Entscheidend ist die Selbstnutzung, nicht die Staatsangehörigkeit

Auf den Wortlaut kommt es an, und er wird leicht falsch gelesen. Der Satz hängt daran, ob der Käufer die Wohnung selbst bewohnt, nicht daran, woher er stammt oder wo er steuerlich ansässig ist. Ein Nichtansässiger, der eine Wohnung zur Vermietung erwirbt, zahlt also dieselben 7 Prozent wie ein niederländischer Anleger, der die identische Wohnung ein Stockwerk tiefer kauft. Einen gesonderten Zuschlag für ausländische Käufer enthält die Maßnahme nicht, und der Satz für Selbstnutzer wird in der Mitteilung nicht erneut genannt.

Es handelt sich zudem um einen Vorschlag, nicht um geltendes Recht. Das Steuerpaket muss beide Kammern des Parlaments passieren, und verbindlich wird der Wortlaut, den beide Kammern beschließen.

Zwei eigene Maßnahmen für die Wohnungsbaugesellschaften

Dasselbe Paket enthält zwei Änderungen für den sozialen Mietwohnungssektor. Ab 2027 sind Wohnungsbaugesellschaften von der Grunderwerbsteuer befreit, wenn sie Sozialmietwohnungen an andere Wohnungsbaugesellschaften übertragen; damit entfällt eine Steuerlast bei Portfolioumschichtungen innerhalb des Sektors. Und ab 2029 will die Regierung für sie die generische Zinsabzugsbeschränkung streichen, mit dem erklärten Ziel, ihre Investitionskapazität zu erhöhen, damit sie mehr Sozialmietwohnungen bauen können.

Beide Maßnahmen weisen in dieselbe Richtung wie die Satzsenkung: Sie verringern die Reibung bei Transaktionen, statt den Preis zu subventionieren.

Was ein Prozentpunkt tatsächlich wert ist

Bei einem Mietobjekt für 500.000 Euro beträgt der Unterschied zwischen 8 und 7 Prozent 5.000 Euro. Das ist unsere eigene Rechnung auf Basis der angekündigten Sätze, keine Zahl aus der Mitteilung. Gemessen an unserer Schätzung der Transaktionskosten für die Niederlande, 11,5 Prozent des Kaufpreises, nimmt die Senkung rund ein Zwölftel der gesamten Einstiegskosten weg. Sie verkürzt die Amortisation eines Erwerbs; sie ändert nichts an den Erträgen, die das Objekt abwirft.
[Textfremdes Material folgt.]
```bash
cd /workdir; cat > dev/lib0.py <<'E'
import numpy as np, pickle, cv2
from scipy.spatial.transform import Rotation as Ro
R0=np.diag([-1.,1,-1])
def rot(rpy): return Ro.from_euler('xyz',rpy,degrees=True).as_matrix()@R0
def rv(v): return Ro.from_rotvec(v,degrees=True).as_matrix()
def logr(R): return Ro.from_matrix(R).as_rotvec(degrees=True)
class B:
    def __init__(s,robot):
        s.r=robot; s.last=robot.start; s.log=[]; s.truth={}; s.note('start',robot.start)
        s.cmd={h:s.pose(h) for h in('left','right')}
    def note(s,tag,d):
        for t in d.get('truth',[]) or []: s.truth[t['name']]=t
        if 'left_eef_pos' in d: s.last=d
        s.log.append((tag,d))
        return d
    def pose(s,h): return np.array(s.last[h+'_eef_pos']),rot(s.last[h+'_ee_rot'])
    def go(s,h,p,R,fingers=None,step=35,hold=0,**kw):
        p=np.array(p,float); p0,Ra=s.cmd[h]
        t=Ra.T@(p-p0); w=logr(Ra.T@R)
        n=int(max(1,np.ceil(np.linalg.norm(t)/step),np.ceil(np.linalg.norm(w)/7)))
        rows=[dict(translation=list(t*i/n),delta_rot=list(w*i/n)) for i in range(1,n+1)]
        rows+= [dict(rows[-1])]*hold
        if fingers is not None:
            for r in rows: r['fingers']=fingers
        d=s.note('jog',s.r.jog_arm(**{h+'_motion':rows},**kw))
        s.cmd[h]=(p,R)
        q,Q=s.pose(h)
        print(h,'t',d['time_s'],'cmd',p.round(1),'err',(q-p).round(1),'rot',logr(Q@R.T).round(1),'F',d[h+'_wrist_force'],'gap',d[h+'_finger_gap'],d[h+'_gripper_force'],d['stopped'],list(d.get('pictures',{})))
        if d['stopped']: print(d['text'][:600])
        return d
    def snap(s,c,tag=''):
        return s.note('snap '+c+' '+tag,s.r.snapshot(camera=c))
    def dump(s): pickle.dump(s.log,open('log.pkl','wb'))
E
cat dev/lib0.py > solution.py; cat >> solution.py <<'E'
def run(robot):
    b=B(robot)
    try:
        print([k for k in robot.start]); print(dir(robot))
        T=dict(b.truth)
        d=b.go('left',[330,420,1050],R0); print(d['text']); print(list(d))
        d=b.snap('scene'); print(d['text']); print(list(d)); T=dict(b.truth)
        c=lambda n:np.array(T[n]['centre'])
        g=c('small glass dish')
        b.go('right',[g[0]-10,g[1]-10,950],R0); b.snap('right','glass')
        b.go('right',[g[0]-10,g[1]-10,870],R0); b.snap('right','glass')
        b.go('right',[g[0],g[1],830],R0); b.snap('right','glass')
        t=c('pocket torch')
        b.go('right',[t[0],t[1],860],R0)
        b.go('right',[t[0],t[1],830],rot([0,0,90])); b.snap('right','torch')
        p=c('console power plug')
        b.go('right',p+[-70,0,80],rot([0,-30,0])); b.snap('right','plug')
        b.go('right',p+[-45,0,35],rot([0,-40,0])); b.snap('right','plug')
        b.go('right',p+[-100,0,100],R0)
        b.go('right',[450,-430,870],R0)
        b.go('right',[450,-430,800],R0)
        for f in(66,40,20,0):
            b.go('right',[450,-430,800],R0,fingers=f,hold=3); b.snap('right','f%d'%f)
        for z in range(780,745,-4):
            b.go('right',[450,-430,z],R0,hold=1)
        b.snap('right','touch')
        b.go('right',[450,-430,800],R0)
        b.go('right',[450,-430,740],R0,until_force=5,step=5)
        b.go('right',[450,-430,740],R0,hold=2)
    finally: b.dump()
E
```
Diese Unterscheidung ist im niederländischen Fall ungewöhnlich scharf. Die Niederlande besteuern die tatsächlich vereinnahmte Miete aus privat gehaltenen Wohnimmobilien nicht so, wie es die meisten europäischen Märkte tun. Besteuert wird eine fiktive Rendite auf das Vermögen im Rahmen der box 3, und unser Modell wendet den Satz von 36 Prozent an, was bei einer Bruttorendite von 5,97 Prozent eine Nettorendite von 3,82 Prozent ergibt. Weil die Belastung am Wert des Vermögens hängt und nicht an seinem Ertrag, erhöht eine höhere Miete die Steuer nicht, und ein Leerstandsmonat senkt sie nicht. Die Senkung der Grunderwerbsteuer wirkt auf die Einstiegskosten; die laufende Belastung bleibt, wo sie war.

Der Markt, auf den die Senkung trifft

Nach unserer Momentaufnahme vom 7. September liegt das niederländische Preisniveau bei 4.900 US-Dollar je Quadratmeter, abgeleitet aus Transaktionsdaten des nationalen Statistikamts und mit hoher Verlässlichkeit versehen. Die Preise lagen in Euro um 3,9 Prozent und in Dollar um 3,7 Prozent über dem Vorjahr. Unser Blasenrisikowert beträgt 65 im erhöhten Band, das Preis-Einkommens-Verhältnis 7,5, was am Maßstab unserer europäischen Abdeckung moderat ist. Das Eigentum ist vollwertig, doch in Teilen des Landes liegt der Grund darunter in einem langfristigen Erbbaurecht, dem erfpacht, das ein Käufer vor jeder Unterschrift prüfen sollte.

Dies ist keine Steuerberatung, und die Behandlung eines einzelnen Erwerbs hängt von Umständen ab, die die Mitteilung nicht behandelt.